Personal information
- Full name: William Robert McKenzie
- Born: 31 October 1911 Warburton, Victoria
- Died: 16 June 1989 (aged 77)
- Height: 178 cm (5 ft 10 in)
- Weight: 75 kg (165 lb)

Playing career^{1}
- Years: Club / Games (Goals)
- 1931–1936: South Melbourne / 044 0(0)
- 1936–1939: Fitzroy / 048 (57)
- 1940: South Melbourne / 011 (25)
- Total:  / 103 (82)
- ^{1} Playing statistics correct to the end of 1940.

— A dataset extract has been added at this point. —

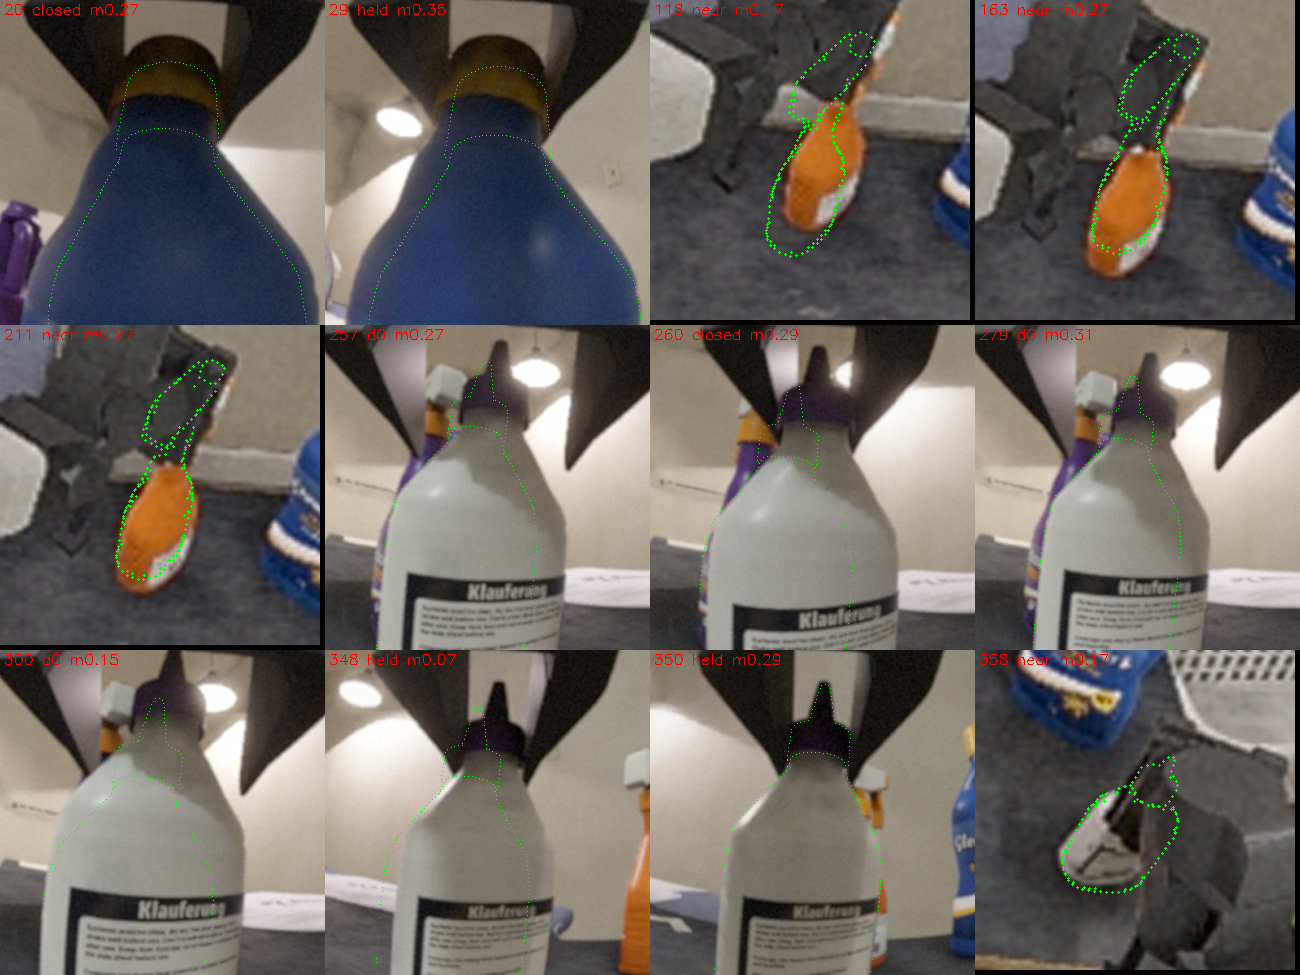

= Jock McKenzie (Australian footballer) =

Australian rules footballer (1911–1989)

William Robert "Jock" McKenzie (31 October 1911 – 16 June 1989) was an Australian rules footballer who played with South Melbourne and Fitzroy in the VFL during the 1930s.

==Family==
The son of John McKenzie and Elizabeth Helen Jane McKenzie, née Green, William Robert McKenzie (and his twin brother James Frank McKenzie) were born at Warburton on 31 October 1911.

==Football==
McKenzie started his career in 1931 with South Melbourne where he played in the back pocket, enjoying premiership success in 1933. He left the club for Fitzroy during the 1936 season and was used up forward, kicking 33 goals in 1938. In 1940 he returned to South Melbourne for his final season in the Victorian Football League. He later played with Oakleigh in the Victorian Football Association.

==War Service==
McKenzie enlisted in the Australian Army during World War II and served in transport units in Victoria and Queensland.